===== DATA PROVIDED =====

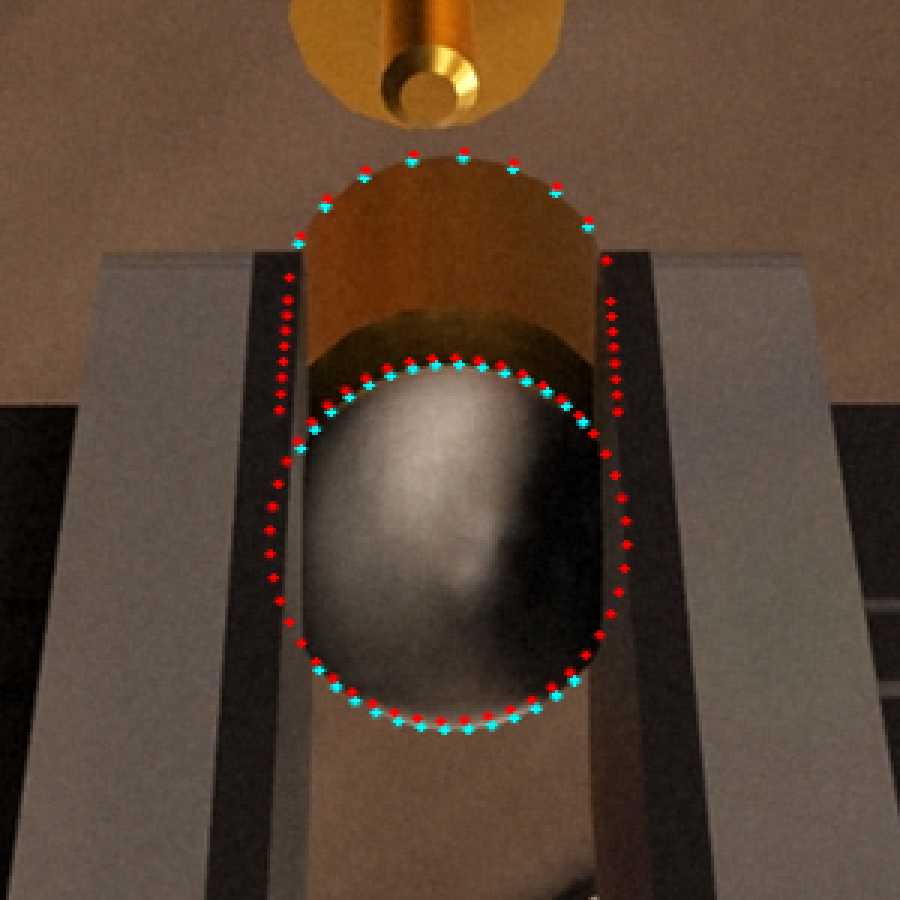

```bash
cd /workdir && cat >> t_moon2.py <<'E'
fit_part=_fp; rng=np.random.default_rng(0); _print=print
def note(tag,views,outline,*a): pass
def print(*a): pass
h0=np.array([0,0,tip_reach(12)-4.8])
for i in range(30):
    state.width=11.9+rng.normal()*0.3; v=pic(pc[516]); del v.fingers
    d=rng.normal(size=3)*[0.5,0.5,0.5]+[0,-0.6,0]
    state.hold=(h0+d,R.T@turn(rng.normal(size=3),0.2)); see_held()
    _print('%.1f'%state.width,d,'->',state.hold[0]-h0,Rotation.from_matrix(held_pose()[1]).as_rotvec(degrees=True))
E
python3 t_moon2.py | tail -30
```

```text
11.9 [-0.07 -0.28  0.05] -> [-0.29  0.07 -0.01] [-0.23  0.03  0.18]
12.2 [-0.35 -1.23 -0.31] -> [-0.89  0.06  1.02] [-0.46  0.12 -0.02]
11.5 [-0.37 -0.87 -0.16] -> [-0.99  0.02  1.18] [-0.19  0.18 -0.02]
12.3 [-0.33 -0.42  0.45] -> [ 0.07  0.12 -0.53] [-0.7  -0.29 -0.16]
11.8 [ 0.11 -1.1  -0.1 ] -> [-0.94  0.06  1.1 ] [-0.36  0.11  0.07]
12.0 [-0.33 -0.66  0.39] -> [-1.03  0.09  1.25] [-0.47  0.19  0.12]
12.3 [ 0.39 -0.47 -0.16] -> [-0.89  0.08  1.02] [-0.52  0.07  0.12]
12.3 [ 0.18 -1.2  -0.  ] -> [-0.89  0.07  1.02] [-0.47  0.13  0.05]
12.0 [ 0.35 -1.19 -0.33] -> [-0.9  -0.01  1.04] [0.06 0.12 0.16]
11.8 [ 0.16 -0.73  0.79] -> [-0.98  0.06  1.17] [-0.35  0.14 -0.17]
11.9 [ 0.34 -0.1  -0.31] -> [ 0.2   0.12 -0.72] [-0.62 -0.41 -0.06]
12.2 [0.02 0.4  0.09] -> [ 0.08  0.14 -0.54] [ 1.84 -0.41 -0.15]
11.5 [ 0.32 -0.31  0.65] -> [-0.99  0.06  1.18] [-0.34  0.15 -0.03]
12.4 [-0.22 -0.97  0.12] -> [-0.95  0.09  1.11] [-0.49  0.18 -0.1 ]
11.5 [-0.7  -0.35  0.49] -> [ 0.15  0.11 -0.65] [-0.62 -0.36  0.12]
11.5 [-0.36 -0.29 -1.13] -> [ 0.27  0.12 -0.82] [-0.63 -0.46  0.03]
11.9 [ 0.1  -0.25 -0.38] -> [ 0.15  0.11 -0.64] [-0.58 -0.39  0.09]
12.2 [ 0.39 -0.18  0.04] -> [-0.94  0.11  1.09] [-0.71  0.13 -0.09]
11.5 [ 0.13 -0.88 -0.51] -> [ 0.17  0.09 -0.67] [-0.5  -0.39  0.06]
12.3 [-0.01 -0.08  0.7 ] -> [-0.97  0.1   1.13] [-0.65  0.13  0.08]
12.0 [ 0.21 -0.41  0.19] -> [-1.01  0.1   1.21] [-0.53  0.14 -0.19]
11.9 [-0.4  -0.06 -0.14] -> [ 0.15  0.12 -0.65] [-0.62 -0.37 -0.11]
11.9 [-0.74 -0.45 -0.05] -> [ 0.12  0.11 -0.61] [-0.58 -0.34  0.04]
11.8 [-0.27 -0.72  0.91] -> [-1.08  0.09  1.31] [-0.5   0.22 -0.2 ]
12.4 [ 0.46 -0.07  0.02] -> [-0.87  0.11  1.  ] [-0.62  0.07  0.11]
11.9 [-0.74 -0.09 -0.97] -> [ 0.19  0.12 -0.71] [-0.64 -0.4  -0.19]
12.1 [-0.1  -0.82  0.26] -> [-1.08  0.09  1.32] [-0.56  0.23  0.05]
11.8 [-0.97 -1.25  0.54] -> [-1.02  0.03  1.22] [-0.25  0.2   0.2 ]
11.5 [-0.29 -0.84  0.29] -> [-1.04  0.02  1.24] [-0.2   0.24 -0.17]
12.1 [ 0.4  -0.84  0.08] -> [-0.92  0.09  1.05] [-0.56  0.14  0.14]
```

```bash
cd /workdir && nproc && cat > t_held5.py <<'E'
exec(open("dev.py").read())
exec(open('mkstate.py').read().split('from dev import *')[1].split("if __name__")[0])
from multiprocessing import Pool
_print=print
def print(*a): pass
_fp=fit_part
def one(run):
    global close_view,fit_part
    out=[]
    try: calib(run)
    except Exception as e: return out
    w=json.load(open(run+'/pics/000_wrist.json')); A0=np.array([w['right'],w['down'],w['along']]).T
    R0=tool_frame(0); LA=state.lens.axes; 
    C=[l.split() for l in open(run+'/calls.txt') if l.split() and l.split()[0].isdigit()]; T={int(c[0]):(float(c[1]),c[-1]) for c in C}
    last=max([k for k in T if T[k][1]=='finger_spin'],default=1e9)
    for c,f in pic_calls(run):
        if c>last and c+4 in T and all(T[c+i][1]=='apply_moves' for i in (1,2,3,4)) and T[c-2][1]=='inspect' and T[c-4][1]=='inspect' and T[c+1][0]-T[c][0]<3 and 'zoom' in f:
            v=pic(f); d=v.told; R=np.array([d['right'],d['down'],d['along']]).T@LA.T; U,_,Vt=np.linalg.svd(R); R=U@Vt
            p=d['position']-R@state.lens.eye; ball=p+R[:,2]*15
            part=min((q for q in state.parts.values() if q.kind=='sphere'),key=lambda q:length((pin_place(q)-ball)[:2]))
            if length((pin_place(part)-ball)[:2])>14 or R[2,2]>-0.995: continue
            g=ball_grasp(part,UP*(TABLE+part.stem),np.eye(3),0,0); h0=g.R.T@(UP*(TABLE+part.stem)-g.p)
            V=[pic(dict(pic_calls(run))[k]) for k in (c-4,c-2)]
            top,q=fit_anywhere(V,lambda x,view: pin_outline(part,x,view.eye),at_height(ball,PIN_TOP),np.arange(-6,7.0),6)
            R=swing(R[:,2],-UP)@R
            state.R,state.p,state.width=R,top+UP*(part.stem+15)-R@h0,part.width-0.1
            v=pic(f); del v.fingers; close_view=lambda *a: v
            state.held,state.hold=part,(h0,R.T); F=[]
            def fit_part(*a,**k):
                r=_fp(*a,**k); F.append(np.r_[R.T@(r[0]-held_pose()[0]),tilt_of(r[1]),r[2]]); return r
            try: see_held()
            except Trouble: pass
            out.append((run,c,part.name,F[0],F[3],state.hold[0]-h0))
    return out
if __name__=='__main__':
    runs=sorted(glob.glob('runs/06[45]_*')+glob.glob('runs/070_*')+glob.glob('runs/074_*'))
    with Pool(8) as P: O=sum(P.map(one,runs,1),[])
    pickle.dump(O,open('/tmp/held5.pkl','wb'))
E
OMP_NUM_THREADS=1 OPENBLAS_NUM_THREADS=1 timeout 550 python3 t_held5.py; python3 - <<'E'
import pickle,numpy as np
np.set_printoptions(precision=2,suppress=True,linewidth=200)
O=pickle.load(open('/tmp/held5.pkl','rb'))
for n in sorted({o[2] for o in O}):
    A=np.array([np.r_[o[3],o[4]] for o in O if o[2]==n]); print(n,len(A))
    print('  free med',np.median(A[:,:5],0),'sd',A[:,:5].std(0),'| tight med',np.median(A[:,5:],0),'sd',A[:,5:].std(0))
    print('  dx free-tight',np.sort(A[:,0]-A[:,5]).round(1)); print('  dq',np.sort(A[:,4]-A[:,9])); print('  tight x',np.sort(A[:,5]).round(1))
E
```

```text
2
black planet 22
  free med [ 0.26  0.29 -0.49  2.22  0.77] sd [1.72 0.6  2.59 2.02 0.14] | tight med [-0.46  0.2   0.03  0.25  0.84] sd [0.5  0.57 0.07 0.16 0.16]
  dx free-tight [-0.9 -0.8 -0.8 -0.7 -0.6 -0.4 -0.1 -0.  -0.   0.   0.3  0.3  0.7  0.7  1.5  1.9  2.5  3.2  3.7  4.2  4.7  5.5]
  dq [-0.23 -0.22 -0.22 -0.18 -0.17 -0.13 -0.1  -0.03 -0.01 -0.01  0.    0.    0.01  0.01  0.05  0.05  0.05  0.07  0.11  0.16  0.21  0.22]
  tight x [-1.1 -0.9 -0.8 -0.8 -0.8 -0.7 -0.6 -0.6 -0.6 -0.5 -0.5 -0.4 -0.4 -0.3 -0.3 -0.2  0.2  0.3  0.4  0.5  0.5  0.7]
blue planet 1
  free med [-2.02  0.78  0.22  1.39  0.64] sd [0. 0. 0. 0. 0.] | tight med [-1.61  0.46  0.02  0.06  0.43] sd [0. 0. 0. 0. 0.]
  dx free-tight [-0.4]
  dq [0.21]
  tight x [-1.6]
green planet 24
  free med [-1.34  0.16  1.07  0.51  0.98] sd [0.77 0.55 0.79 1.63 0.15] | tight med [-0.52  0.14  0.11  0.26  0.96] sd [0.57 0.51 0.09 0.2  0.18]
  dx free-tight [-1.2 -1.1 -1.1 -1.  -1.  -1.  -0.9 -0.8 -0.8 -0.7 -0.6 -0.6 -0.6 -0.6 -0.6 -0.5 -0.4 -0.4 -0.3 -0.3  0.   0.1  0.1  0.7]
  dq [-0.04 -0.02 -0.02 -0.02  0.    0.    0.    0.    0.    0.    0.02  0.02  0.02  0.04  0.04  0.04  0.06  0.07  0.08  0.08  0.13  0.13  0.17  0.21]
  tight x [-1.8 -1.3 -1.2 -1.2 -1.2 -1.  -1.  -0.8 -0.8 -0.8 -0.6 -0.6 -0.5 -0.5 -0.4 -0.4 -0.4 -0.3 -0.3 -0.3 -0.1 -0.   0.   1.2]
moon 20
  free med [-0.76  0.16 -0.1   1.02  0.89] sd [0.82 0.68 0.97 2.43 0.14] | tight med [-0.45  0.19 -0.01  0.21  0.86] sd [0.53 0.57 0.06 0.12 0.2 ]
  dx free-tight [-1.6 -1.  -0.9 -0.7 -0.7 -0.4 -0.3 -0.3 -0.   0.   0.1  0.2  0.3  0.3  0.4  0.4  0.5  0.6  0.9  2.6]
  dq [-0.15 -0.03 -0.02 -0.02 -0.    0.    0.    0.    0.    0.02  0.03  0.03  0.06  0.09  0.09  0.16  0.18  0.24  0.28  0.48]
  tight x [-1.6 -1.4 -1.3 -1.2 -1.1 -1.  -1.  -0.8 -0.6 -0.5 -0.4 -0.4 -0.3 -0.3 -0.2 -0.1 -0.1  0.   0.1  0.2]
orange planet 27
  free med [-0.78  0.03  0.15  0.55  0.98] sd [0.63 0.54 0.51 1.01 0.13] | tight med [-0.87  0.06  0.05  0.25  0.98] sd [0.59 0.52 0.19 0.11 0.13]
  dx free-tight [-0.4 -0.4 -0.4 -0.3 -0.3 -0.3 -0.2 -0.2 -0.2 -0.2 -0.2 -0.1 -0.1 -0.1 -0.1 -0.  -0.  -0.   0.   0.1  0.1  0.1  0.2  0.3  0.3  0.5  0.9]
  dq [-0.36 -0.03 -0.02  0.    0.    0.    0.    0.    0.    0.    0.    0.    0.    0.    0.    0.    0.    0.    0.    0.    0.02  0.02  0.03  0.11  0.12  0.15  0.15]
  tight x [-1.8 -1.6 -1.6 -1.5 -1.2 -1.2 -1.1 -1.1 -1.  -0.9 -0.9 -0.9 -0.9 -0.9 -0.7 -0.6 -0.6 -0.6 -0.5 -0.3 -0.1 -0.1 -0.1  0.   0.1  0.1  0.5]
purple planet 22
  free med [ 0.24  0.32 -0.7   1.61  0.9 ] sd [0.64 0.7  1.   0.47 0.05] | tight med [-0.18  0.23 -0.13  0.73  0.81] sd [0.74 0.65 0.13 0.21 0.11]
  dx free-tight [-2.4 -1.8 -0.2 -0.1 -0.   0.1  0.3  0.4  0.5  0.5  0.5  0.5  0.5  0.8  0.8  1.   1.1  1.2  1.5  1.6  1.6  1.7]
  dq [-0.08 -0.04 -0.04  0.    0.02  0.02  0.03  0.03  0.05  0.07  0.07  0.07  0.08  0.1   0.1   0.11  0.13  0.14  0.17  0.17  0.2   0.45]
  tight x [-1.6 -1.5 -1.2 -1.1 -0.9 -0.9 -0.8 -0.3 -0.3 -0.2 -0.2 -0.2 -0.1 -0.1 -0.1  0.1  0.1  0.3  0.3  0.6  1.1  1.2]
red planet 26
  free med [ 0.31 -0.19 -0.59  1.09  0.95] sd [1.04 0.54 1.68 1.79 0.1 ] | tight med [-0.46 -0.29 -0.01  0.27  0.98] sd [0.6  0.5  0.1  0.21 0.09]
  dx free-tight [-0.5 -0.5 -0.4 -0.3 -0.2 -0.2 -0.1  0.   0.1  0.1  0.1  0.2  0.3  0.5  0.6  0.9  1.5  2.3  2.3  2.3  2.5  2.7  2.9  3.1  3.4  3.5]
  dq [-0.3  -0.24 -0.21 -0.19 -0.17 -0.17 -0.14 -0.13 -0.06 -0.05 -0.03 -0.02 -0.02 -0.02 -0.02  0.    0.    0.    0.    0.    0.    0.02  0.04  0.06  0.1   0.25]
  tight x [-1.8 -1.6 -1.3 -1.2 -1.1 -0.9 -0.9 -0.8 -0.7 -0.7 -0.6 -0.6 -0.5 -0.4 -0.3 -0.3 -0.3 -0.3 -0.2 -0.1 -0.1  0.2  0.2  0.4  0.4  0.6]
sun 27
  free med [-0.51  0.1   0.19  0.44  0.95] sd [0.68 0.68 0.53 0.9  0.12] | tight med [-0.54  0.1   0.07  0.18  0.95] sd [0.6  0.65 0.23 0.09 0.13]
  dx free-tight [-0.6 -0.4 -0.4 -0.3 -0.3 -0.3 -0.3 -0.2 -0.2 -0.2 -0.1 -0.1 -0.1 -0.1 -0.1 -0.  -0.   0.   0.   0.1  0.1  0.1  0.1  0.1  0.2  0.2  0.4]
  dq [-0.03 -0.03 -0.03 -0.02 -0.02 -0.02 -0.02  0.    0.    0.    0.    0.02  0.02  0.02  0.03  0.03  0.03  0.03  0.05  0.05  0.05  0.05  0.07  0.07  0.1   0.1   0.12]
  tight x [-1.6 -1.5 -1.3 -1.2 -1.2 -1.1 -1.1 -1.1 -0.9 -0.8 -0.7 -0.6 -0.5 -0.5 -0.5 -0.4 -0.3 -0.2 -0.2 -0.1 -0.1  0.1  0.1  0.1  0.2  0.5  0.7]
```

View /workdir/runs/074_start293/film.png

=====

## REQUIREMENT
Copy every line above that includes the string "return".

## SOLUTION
    except Exception as e: return out
                r=_fp(*a,**k); F.append(np.r_[R.T@(r[0]-held_pose()[0]),tilt_of(r[1]),r[2]]); return r
    return out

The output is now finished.